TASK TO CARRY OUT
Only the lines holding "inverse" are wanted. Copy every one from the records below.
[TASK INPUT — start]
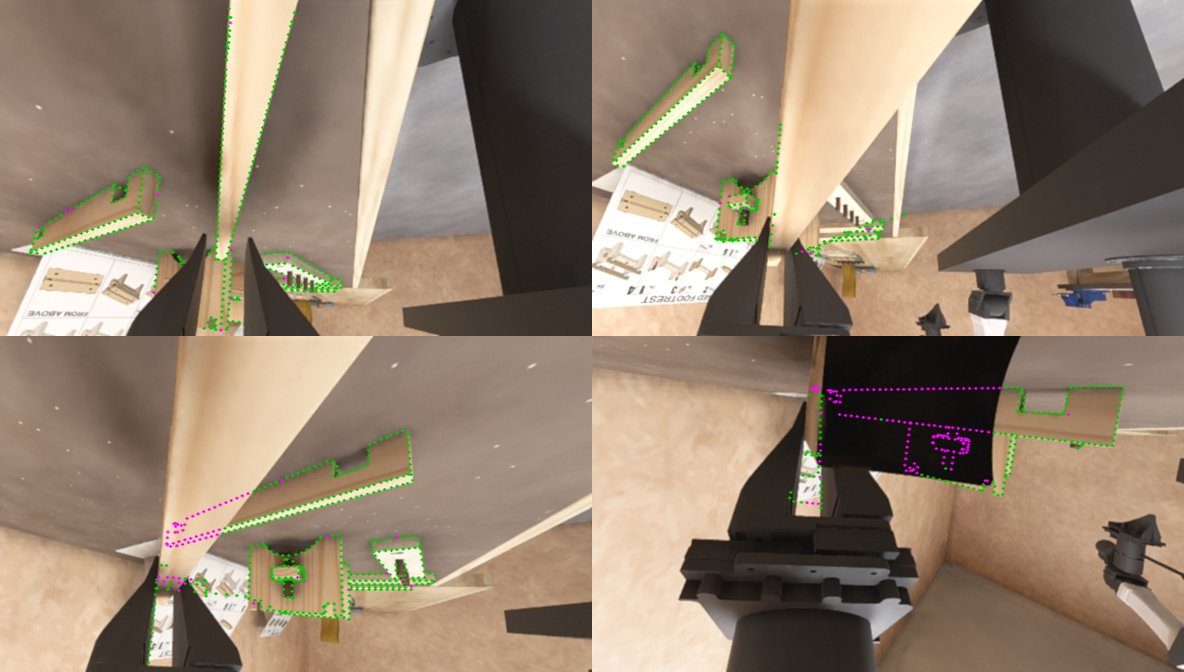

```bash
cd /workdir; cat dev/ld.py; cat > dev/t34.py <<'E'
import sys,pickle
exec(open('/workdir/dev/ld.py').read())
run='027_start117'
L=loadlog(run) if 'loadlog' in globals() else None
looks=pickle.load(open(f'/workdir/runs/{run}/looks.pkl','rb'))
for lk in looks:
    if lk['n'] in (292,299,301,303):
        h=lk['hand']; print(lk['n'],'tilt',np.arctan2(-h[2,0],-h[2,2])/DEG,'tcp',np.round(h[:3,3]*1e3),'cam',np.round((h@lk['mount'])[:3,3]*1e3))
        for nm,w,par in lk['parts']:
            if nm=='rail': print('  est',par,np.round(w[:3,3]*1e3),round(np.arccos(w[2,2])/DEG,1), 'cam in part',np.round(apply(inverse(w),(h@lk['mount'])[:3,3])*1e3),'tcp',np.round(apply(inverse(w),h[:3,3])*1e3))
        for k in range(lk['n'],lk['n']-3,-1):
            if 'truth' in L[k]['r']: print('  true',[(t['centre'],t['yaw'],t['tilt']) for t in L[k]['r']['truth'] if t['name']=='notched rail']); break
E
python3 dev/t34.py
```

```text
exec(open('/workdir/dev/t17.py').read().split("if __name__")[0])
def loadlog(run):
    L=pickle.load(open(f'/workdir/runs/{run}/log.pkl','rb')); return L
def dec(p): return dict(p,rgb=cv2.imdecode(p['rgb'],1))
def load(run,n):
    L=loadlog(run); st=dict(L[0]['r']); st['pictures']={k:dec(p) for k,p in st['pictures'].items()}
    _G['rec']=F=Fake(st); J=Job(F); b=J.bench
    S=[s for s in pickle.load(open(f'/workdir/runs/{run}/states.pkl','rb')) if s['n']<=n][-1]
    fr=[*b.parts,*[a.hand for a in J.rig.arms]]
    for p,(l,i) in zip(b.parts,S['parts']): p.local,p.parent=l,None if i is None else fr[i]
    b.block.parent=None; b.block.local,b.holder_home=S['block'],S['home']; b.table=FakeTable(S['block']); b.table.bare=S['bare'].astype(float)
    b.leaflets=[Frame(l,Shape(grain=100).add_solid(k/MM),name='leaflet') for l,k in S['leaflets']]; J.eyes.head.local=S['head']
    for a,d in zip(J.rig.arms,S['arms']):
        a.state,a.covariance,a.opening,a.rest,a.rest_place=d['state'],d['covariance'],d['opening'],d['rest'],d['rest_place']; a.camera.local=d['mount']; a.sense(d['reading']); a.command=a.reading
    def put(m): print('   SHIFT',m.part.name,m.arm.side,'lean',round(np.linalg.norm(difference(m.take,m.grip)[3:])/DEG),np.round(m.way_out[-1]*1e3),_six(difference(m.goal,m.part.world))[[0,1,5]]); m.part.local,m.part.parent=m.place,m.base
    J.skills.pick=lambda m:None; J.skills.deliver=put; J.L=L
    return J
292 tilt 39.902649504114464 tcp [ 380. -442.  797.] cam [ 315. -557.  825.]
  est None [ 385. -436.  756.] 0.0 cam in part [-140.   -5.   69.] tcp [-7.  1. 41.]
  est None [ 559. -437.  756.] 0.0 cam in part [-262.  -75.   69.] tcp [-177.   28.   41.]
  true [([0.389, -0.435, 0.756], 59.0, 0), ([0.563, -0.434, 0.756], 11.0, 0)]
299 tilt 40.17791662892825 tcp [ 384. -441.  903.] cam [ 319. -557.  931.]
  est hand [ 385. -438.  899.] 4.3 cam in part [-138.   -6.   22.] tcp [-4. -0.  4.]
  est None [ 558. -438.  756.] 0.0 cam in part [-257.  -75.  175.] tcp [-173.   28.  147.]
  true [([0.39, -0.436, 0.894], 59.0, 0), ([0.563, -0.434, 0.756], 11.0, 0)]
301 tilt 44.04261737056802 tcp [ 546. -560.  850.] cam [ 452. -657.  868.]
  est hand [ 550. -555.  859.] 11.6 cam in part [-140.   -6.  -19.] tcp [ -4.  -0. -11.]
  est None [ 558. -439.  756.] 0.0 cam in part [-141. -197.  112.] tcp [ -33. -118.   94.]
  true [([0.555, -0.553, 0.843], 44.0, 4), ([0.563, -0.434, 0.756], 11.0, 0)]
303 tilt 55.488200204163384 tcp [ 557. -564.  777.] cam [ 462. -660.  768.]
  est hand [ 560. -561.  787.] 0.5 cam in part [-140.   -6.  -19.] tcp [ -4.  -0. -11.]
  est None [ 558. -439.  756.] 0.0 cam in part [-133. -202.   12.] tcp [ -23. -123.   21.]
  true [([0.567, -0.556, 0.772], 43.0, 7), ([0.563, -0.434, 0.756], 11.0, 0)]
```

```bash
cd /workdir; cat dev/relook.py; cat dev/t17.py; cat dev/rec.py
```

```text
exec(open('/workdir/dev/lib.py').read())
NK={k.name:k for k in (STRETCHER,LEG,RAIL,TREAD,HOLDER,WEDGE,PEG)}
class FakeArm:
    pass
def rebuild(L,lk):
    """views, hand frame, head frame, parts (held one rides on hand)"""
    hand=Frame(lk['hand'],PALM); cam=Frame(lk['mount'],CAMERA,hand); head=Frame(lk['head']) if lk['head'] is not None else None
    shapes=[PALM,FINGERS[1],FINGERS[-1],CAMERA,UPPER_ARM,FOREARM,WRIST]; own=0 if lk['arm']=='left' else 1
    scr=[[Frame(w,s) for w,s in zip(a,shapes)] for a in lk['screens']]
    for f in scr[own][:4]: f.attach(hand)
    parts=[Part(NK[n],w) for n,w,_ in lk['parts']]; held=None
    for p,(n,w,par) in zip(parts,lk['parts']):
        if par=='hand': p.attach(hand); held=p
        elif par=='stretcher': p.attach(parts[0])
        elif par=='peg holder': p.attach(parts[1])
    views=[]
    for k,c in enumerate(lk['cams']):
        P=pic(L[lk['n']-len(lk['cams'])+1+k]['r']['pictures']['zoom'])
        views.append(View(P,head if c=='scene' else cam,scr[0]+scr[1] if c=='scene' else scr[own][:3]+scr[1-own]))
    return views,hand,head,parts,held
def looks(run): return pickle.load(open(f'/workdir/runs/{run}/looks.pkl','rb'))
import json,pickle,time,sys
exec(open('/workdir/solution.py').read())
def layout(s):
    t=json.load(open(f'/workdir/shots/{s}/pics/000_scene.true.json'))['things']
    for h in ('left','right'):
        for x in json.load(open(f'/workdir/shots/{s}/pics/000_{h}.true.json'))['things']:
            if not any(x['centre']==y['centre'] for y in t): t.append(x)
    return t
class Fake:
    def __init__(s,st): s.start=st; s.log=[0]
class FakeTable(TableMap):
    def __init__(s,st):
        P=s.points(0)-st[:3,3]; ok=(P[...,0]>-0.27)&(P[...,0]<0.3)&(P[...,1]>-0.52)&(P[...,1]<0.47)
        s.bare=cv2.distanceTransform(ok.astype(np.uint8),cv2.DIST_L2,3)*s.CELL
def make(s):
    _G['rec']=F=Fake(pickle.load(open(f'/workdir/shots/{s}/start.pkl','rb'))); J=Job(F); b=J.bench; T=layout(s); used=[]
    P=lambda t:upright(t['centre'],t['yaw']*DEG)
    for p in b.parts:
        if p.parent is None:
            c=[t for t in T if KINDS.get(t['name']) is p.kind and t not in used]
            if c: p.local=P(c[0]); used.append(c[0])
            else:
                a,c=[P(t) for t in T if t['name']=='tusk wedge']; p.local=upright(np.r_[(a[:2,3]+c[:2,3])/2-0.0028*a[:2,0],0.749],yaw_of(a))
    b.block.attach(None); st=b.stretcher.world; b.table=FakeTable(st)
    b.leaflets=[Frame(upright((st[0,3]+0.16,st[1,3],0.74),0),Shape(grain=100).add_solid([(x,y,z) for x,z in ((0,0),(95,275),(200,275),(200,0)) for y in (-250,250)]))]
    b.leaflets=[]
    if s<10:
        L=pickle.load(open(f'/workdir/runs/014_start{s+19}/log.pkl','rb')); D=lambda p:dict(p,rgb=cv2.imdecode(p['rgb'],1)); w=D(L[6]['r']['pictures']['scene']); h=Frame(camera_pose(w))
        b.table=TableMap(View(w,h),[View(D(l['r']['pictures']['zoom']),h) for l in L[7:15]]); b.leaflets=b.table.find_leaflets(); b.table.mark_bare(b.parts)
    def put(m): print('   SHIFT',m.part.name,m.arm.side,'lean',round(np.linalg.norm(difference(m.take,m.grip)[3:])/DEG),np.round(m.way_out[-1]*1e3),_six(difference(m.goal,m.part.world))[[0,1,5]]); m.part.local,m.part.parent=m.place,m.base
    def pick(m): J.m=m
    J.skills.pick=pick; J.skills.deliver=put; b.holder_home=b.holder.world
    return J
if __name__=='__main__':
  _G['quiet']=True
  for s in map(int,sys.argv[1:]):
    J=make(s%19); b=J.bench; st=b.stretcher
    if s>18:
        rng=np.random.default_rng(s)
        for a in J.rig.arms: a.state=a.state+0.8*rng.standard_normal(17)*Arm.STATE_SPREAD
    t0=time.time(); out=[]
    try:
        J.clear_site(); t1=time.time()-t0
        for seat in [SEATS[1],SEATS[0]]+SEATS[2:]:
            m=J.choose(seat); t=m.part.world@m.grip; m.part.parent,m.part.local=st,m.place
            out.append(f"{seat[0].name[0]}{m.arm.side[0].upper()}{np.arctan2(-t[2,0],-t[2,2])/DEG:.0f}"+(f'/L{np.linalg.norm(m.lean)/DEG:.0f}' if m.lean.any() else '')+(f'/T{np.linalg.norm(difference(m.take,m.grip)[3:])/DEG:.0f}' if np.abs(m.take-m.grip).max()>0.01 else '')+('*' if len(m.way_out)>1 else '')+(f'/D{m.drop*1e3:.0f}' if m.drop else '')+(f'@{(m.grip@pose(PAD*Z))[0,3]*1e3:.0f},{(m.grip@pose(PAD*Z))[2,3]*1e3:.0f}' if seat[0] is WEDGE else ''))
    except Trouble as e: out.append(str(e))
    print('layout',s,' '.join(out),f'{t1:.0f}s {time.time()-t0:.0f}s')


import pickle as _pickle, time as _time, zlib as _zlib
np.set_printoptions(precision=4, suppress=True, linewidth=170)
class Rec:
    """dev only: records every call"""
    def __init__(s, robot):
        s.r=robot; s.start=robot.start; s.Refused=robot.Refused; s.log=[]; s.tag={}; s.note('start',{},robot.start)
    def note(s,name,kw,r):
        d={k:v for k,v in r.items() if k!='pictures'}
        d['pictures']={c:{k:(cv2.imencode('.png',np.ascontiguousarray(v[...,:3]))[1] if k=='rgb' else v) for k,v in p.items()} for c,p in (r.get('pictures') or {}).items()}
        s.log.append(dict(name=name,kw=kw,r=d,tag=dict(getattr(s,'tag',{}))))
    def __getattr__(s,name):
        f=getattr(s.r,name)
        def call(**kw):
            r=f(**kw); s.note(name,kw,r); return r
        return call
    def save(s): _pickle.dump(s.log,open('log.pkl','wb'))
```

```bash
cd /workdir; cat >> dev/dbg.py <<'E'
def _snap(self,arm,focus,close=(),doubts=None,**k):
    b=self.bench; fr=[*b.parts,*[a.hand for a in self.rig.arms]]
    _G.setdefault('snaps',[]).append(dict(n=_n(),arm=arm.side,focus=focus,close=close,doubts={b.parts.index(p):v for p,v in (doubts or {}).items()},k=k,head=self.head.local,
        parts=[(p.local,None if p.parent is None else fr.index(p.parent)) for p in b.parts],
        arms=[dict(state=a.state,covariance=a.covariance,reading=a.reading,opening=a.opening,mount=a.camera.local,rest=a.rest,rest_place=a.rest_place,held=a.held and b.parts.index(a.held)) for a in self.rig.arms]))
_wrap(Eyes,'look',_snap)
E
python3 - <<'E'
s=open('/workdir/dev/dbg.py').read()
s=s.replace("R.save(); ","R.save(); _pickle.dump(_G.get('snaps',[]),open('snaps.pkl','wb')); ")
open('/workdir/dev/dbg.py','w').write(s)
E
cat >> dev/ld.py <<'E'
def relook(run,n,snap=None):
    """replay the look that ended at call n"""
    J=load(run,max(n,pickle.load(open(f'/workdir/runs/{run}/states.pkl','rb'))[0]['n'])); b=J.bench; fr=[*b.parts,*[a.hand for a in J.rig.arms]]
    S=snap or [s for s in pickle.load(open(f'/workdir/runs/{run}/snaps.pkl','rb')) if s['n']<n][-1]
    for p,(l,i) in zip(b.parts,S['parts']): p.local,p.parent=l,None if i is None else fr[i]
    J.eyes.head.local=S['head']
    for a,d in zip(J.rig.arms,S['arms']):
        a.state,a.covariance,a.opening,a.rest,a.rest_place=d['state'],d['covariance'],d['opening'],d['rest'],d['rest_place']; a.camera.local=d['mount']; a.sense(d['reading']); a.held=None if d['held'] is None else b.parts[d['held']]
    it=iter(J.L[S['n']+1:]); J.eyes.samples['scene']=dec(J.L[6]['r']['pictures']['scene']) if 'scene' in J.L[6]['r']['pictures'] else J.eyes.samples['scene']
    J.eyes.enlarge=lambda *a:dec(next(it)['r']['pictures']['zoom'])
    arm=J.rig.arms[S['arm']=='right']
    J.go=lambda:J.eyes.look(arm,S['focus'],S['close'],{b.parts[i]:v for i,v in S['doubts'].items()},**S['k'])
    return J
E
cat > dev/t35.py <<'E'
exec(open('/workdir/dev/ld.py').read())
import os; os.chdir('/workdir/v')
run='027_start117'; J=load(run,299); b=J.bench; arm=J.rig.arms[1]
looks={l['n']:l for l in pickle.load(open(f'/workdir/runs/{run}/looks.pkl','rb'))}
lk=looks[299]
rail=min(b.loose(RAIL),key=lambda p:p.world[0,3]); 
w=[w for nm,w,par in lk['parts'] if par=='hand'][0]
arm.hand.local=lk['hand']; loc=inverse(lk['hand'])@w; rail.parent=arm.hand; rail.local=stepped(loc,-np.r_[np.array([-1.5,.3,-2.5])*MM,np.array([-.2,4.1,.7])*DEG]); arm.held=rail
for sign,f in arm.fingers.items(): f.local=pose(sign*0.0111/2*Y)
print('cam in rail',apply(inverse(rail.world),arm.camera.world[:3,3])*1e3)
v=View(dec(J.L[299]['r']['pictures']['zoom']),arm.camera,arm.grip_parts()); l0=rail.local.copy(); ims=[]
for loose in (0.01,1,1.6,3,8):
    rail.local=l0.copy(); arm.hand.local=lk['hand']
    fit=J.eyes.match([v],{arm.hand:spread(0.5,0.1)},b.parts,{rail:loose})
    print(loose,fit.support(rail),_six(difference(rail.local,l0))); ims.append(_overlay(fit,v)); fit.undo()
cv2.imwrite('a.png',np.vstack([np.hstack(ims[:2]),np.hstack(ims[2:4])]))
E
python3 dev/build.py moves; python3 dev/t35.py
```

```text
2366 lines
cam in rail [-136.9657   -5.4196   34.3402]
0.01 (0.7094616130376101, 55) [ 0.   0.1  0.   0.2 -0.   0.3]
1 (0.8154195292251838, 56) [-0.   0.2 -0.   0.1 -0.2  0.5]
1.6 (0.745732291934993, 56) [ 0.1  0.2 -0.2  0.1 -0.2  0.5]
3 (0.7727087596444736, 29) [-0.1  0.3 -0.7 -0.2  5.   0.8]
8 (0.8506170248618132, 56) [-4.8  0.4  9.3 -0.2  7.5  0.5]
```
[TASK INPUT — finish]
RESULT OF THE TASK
            if nm=='rail': print('  est',par,np.round(w[:3,3]*1e3),round(np.arccos(w[2,2])/DEG,1), 'cam in part',np.round(apply(inverse(w),(h@lk['mount'])[:3,3])*1e3),'tcp',np.round(apply(inverse(w),h[:3,3])*1e3))
arm.hand.local=lk['hand']; loc=inverse(lk['hand'])@w; rail.parent=arm.hand; rail.local=stepped(loc,-np.r_[np.array([-1.5,.3,-2.5])*MM,np.array([-.2,4.1,.7])*DEG]); arm.held=rail
print('cam in rail',apply(inverse(rail.world),arm.camera.world[:3,3])*1e3)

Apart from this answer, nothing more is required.